Christine Dixie’s exhibition at Arts on Paper
The gentle images of a sleeping child shown in prints on the wall are contrasted with themes of sacrifice, violence, dismemberment and war in a tightly conceived and impressive exhibition by Grahamstown artist Christine Dixie, currently showing at AOP [Arts on Paper] 44 Stanley Ave until this Saturday 29th May.
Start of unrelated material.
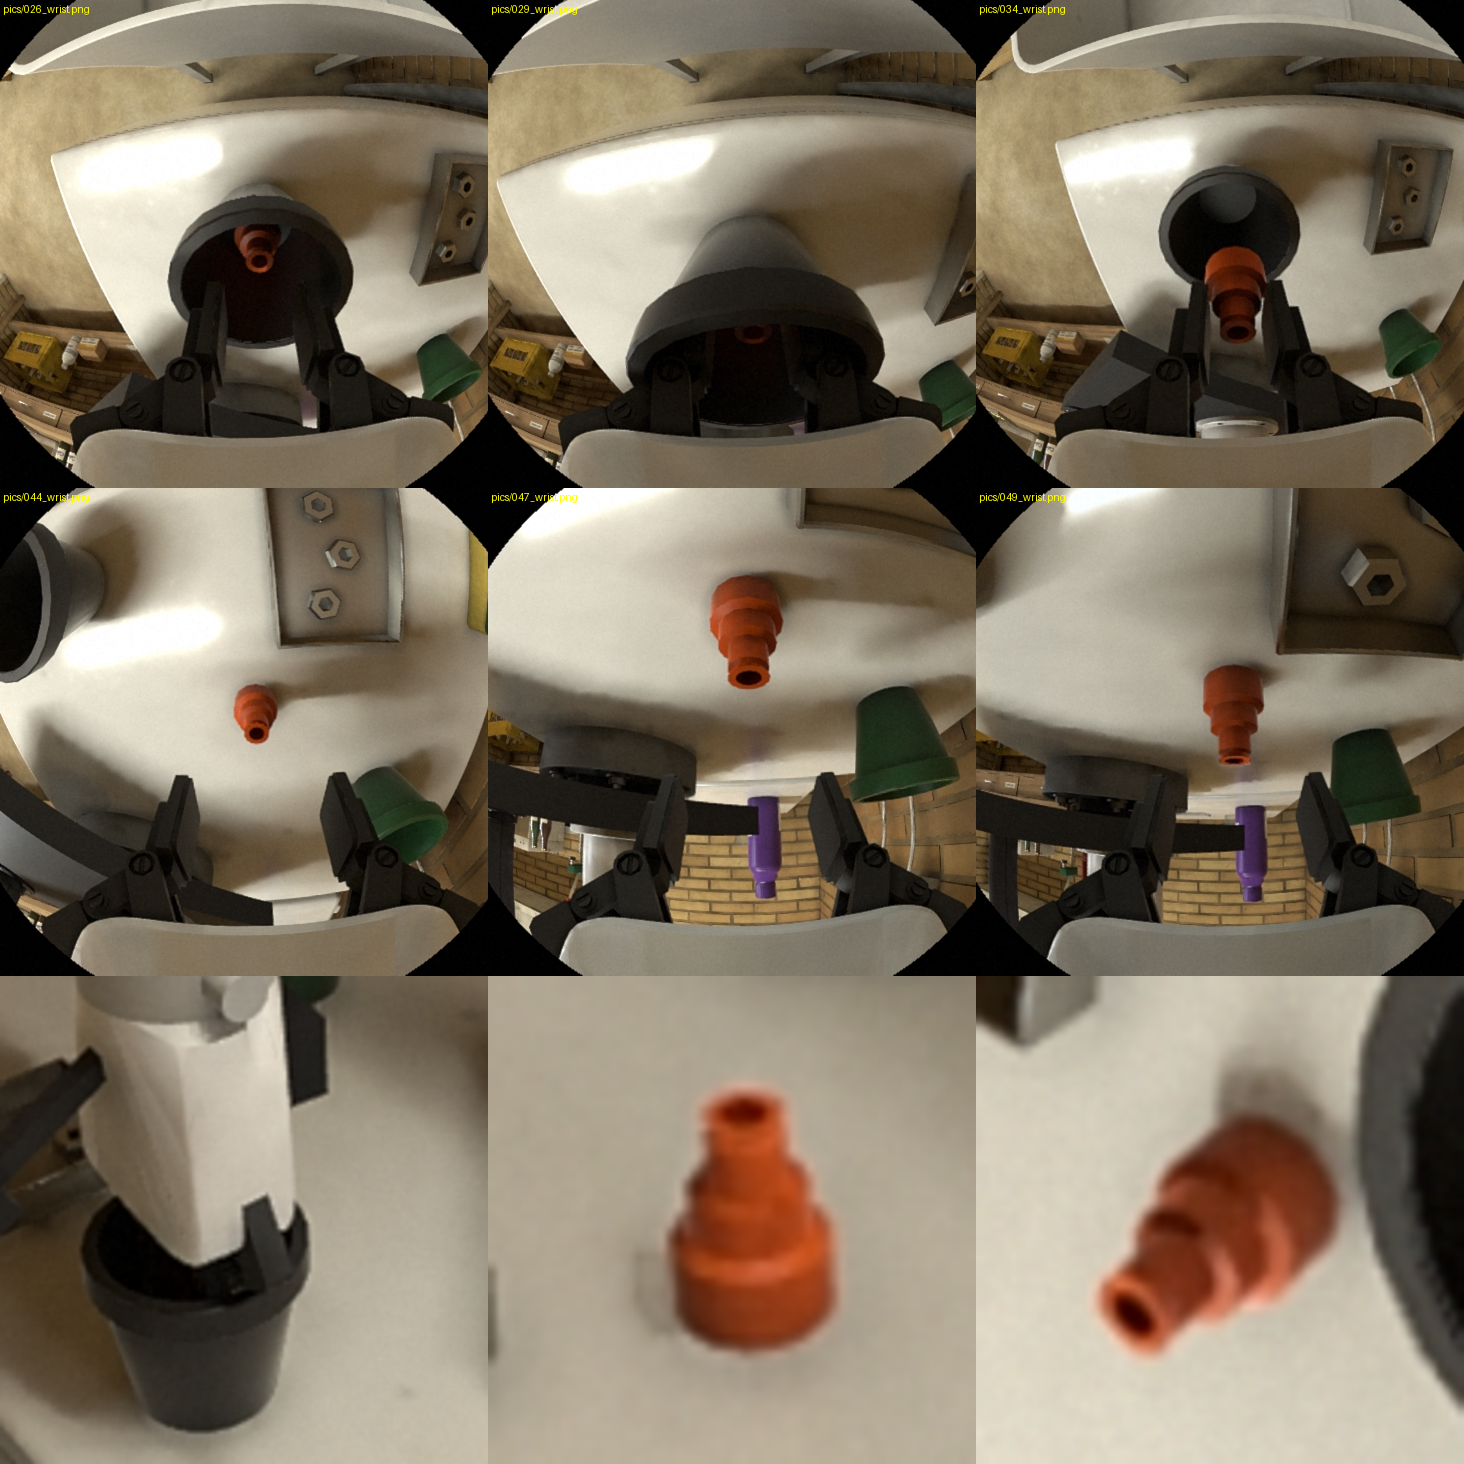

The artist describes her installation: ‘ In the gallery installation, the six large- scale prints are hung on one long wall (the narrative reading from left to right) invoking a sense of an army barrakcs, or a dormitory or a hospitalward. Placed underneath each of the six prints is a bed which could also be read as an altar or operating table. Over each of these beds is an altar cloth. On the ‘altar’ lies a mirror image, or shadow of the sleeping child [depicted in the print on the wall above the ‘altar’] This embodied shadow is made from plastic toy soldiers, mass manufacture in China, while making these shadow boys, I often had to chop off the arms and the legs of these toy soldiers to make them fit into the shape on which I was working. This action seemed to in many ways imitate the world of real violence of war and positions me in a complex relationship as an artist creating metaphorical images of sacrifice, while addressing the real fears of a mother for her son.’
It is a powerful moving exhibition which is conceptually coherent and shows superb technical skill. Don’t miss it.